For a chef so thoroughly modern, Heston Blumenthal is surprisingly obsessed with the past. Having taken the molecular gastronomy world by storm, his latest project, Dinner by Heston Blumenthal, is a nod to history. Kerstin Kühn reports

When a chef like Heston Blumenthal decides to open a new restaurant it's guaranteed to send the international foodie world into a frenzy. So it's funny to see the man himself bemused at the huge anticipation for Dinner by Heston Blumenthal, which finally opens at the Mandarin Oriental hotel in London's Knightsbridge on Monday.

"I knew there would be some interest, but I didn't expect it to be that much," he says. "I've never seen a newspaper basically advertise a restaurant, saying ‘the booking lines are now open for the most anticipated restaurant opening of the year'. I couldn't believe it. The thing is, when there's this much hype it's going to be hard to manage expectations."

Given his track record, one might be forgiven for brushing the slight note of self-doubt aside. Having said that, Dinner is the first restaurant launch by Blumenthal and his team since the Fat Duck opened in 1995 (not counting the pubs) so the element of nervousness is understandable.

"I nearly opened a Fat Duck in Tokyo with Mandarin Oriental about five years ago," he recalls. "For me, Tokyo is the most amazing food city in the world, so it was a massive ego massage. But I don't like to make rash decisions, and after I let the dust settle I realised that I would have to lose key people from the Duck [in Bray] to open Tokyo and so I had to say no. It's then that I decided that I would never open another Fat Duck anywhere else."

This is a point he can't stress enough - Dinner will not be another Fat Duck. Nor will Blumenthal be in the kitchen, which will be headed up by Ashley Palmer-Watts, the Fat Duck group executive chef, who has worked with Blumenthal for more than a decade. "Of course, the restaurant is called Dinner by Heston Blumenthal and I will be there for the opening period, but I am based in Bray and Ashley will be running it. If it wasn't for him, I would never have opened another restaurant and this is as much his restaurant as it is mine."

As with so many other celebrity chef-led restaurants at Mandarin Oriental hotels across the globe (Pierre Gagnaire in Hong Kong and Las Vegas, Carme Ruscalleda in Barcelona and, let's not forget, Daniel Boulud in London) the man responsible for Dinner is corporate director of food and beverage David Nicholls. "After Tokyo didn't happen David still wanted me to get involved, and we got chatting about doing a sort of Hind's Head," explains Blumenthal. "But after I'd done all the research into the history of British gastronomy for the Feast book and the Channel 4 series I realised that no one had done a restaurant inspired by historical recipes before, and that's how the idea for the concept of Dinner started."

Hence, the food offer at Dinner, a collaboration between Blumenthal and Palmer-Watts, pays homage to Britain's gastronomic past while making full use of modern techniques and flavours. It is a contemporary take on, or deconstruction of, the conventions of our kitchens from the past few hundred years, featuring dishes inspired by recipes dating as far back as the 14th century.
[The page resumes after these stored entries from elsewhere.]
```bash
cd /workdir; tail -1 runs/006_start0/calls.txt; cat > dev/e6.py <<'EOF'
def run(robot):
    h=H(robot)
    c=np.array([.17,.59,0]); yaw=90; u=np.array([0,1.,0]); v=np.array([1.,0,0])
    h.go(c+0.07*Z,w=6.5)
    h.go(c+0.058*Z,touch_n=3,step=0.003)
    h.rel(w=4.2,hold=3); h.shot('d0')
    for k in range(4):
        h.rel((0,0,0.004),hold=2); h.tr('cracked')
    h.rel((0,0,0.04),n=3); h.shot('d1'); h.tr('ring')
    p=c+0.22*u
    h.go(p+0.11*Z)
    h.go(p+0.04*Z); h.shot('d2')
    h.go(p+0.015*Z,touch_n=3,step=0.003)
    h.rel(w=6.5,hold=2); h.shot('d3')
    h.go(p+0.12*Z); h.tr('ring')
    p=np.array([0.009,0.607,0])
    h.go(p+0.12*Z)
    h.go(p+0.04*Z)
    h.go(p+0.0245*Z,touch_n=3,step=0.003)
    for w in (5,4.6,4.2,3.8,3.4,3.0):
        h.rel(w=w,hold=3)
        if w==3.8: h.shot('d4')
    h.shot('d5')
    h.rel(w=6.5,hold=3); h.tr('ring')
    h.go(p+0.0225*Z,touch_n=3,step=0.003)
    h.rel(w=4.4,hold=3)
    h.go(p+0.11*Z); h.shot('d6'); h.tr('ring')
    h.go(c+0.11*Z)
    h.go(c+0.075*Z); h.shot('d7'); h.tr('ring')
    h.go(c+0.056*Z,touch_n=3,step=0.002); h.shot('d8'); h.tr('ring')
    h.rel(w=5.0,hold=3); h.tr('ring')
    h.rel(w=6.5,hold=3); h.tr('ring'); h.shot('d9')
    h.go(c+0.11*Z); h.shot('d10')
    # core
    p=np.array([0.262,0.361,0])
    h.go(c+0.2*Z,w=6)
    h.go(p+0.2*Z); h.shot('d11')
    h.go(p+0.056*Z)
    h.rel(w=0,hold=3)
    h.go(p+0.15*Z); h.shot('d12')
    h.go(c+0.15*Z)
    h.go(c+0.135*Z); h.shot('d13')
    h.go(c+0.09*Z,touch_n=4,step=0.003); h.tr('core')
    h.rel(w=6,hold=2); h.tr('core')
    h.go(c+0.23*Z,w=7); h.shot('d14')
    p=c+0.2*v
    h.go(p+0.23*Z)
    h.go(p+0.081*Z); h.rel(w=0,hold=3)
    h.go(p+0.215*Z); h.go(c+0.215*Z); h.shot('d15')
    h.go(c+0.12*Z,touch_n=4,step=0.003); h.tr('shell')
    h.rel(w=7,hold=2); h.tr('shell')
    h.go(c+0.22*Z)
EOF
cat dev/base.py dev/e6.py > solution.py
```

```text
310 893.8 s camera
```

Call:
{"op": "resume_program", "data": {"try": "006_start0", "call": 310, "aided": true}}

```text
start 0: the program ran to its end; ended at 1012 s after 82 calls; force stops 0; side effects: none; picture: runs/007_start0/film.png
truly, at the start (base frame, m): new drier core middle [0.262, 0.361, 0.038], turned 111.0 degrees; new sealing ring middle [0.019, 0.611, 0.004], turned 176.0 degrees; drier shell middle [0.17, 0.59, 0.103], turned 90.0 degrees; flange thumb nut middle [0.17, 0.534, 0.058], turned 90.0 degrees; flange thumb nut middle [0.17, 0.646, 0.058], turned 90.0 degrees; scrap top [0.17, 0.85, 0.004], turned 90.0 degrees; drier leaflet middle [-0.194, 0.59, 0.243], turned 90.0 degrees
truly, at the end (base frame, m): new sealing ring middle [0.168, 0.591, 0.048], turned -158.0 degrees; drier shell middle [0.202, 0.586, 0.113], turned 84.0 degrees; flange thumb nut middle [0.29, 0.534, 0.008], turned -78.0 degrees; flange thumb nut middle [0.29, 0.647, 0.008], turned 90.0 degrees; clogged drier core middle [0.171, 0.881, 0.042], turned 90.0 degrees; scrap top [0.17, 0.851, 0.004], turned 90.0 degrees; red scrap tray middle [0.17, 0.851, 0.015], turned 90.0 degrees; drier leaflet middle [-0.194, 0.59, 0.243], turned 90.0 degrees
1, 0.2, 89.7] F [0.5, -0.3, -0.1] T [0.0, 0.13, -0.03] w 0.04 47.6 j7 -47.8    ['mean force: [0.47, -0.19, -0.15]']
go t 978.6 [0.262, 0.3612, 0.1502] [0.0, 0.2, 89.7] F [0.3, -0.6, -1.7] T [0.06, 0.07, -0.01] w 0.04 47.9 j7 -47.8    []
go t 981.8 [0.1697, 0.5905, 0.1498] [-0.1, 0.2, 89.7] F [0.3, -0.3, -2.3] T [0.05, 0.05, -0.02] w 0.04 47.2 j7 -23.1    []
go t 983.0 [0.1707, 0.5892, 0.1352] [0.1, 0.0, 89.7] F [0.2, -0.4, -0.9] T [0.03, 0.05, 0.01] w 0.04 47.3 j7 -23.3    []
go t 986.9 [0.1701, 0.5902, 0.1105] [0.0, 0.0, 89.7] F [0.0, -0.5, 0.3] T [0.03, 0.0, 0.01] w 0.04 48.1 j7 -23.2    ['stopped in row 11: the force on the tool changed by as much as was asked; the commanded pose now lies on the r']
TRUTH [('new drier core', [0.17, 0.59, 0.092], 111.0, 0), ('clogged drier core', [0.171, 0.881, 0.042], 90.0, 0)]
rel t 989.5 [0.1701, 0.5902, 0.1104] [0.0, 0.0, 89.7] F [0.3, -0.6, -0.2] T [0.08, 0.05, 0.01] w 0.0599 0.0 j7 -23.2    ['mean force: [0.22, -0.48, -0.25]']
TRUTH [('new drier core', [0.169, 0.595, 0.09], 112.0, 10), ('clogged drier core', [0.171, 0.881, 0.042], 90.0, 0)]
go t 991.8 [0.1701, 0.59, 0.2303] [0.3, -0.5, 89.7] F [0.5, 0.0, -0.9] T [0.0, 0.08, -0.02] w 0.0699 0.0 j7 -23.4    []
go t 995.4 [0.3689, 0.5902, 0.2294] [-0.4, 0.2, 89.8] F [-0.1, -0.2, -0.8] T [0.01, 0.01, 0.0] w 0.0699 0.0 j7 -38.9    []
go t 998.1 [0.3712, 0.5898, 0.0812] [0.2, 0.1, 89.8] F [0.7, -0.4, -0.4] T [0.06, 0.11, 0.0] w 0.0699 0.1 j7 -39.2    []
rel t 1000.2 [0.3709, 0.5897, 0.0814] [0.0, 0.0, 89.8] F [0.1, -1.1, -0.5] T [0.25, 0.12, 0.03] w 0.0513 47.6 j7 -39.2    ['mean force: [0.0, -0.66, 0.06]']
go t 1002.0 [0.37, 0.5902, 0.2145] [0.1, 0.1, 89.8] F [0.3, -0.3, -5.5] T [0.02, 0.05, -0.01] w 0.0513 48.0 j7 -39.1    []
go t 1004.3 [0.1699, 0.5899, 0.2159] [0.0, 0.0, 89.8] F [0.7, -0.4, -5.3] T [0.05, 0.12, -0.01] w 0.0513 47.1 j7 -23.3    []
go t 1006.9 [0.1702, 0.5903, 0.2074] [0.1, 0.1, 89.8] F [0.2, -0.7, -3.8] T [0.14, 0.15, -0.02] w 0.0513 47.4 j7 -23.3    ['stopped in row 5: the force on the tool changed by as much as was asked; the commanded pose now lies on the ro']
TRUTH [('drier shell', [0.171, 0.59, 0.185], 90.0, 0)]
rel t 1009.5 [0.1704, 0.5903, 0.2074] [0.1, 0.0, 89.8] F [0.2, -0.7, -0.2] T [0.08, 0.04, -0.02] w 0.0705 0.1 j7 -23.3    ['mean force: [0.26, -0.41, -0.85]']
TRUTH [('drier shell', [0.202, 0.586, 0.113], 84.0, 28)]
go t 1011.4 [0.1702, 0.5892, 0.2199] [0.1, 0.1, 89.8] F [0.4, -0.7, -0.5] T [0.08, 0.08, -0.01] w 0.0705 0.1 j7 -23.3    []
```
"Basically, all of the dishes are inspired by historical recipes in some shape or form - it might just be a garnish," Blumenthal explains, pointing to a rib of beef with chips accompanied by a mushroom ketchup from the 1700s. "It's not a themed restaurant; it's inspired by history but doesn't re-create it."

An enormous amount of research has gone into Dinner. Blumenthal's study of Britain's gastronomic past was as deep and detailed as that for a culinary PhD. He attended the Oxford Symposium on Food and Cookery, an unrivalled annual conference devoted to the serious study of food in history, covering subjects as varied as baby food in the Middle Ages or feeding the poor in the 19th century. He also collaborated with numerous food historians, including Ivan Day in the Lake District and the Historic Kitchens team at Hampton Court Palace, and a former Penguin Books editor even joined his team, spending one day a week in the British Library researching historic cookery books.

"I learnt all this incredible stuff about British food and discovered this whole amazing history of gastronomy that we can be proud of," enthuses Blumenthal. "For instance, in the 1800s we were the leading experts on cooking meat over an open flame. The French called us ‘les rosbifs' not because they were insulting us but because they would send their chefs to Britain to learn."

Even the name, Dinner, reflects the historical theme: "I wanted to find a name that encapsulated the concept, which has a strong focus on dishes inspired by historic British gastronomy, but was also a bit of fun. There has always been confusion in the UK over the names of our midday and evening meals and their origins. I discovered the word dinner comes from the old 13th-century French word disner, which initially stood for breakfast, and developed into the main meal of the day."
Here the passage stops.